Chris,
Another example of your not knowing what you are talking about is when you compare a steel column to a wood stick. You note how the wood stick breaks and imply that steel columns would break in a similar manner, proving that you do not know the difference between the physical properties of wood and steel.
Chris, seriously. Before you are digging the next hole, you should first acknowledge you realized you reached rock bottom on the previous one.
In other words, don't dodge this:
Hogwash -- yet again.
Correct (so far...but) WRONG. what other force??? When you have dug yourself into a hole the best advice is stop digging.
totally wrong. Yet again. however you have advanced one step - you have identified the system. note also that we are discussing accelerations NOT rate of descent. And IIRC ChrisMohr did not get velocity and acceleration confused.
Now please read this example from my earlier post - It allows you to consider the principles free of the WTC complications and emotive pre-commitments.
So the ball, the hand holding it and the arm it is attached to are "inside the system". You can throw the ball. (You can press on the outer walls) Both presuming that the state of your underwear and your nervous system will allow those actions. More to the point of this WTC discussion this example is an accurate analog of the explantion ChrisMohr gave in Video #18 when he corrected Chandler's error.
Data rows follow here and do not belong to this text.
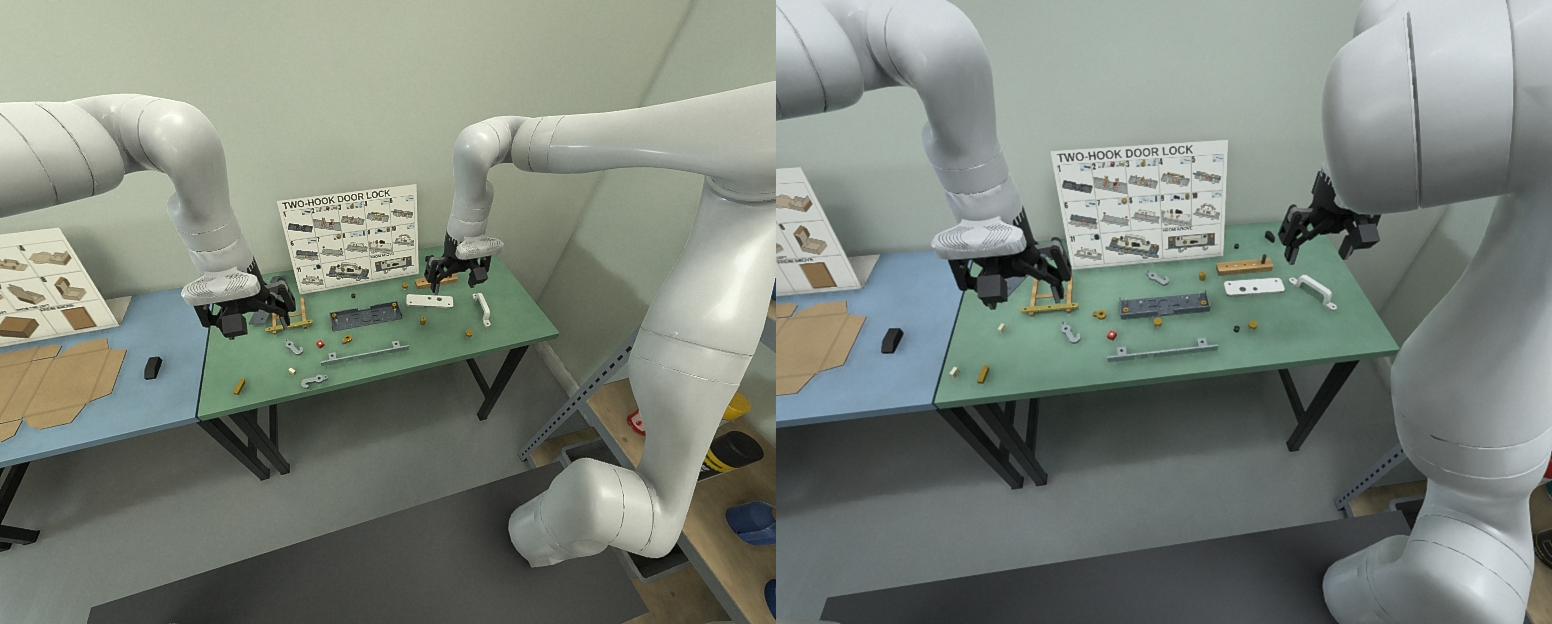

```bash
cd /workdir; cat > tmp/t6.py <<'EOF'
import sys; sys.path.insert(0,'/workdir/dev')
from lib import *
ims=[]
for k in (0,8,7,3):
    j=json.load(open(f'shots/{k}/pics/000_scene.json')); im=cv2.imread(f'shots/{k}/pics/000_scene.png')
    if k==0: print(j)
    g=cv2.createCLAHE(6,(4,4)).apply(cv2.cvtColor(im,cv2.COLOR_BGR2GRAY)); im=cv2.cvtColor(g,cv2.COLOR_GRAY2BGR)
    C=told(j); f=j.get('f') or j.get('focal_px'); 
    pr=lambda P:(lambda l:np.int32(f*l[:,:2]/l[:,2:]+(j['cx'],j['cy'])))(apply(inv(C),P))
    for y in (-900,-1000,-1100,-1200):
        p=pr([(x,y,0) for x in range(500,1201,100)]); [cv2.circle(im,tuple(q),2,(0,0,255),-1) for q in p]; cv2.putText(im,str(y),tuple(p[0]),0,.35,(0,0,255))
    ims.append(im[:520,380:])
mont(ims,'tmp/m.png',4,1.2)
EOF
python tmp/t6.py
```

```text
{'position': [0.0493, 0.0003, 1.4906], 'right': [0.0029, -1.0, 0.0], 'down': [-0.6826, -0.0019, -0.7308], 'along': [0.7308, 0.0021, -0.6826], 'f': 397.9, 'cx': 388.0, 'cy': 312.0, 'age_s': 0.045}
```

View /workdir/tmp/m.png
Chandler is wrong on basic premises in most of his claims.
And your claim, C7, "everything within the system is falling at free fall acceleration and cannot cause any other part of the system to alter its rate of decent" is clearly wrong. ChrisMohr's explantions are correct (in the first order and suited to the intended lay person audience - and those disclaimers don't change the basic facts.)
Ozeco is right, and you are in fact totally wrong on just about everything, Chris.
You'd totally flunk physics 101. You'd not make it through high school without a big fat F on your grade report if you can't learn this bit of simple relativistic mechanics:
Consider a cube that's rotating as it is suspended in air (imagine you can shields it from gravity for the moment): You observe two point P and Q on it on opposite sides. Presently, P is on the side of the cube that noves down, while Q is on the other side moving up.
A second later, P has reached its lowest point and Q its highest. Another second later, P moves up, Q moves down, etc.
What's the
velocity of P relative to the direction of gravitry (vertical)? Well at first it had a positive value (positive velocity being defined as moving down), then dropped to zero, then, as it moved up, it had negative velocity.
During that half-turn, what was the acceleration? Since velocity decreased, acceleration was negative. During the next half-turn, acceleration is positive: Velocity reaches zero again coming from a negative value, and then increases to a positive value as P starts moving down again from its top position.
The opposite happens to Q: As velocity for P is positive, velocity of Q is negative, and vice versa. As acceleration of P is negative, acceleration of Q is positive, and vice versa.
Now switch on gravity and let the cube fall at freefall - with no outside forces acting on it.
Questions:
- What acceleration does he cube experience relative to the center of planet earth? (Answer: g)
- Is the cube's downward acceleration constant? (Answer: Yes)
- What acceleration does point P experience relative to the center of planet earth? (Answer: g + a, with a oscillating between a negative and a positive value)
- Is point P's acceleration constant? (Answer: no)
Now lets move away from that ideal cube, and look at a building. As it falls down, you observe a point X on its north wall near the roof, and measure its downward acceleration.
Question:
- If you observe that point X accelerates at a constant rate of approx. g for a short while, does that imply that the entire building falls at g? (Answer: No. There could be some rotation of the building, and other movements within the system)
- If you observe that point X moves at a variable acceleration, does that mean the building is also falling at a variable acceleration? (Answer: No. There could be some rotation of the building, and other movements within the system)
Chris7, do you understand any of that?
Serious question. If you don't understand why you totally flunked on the cannonballs and the rotating objects, then you prove to the world that you are totally unqualified to debate the dynamics of collapse and stay out of this debate!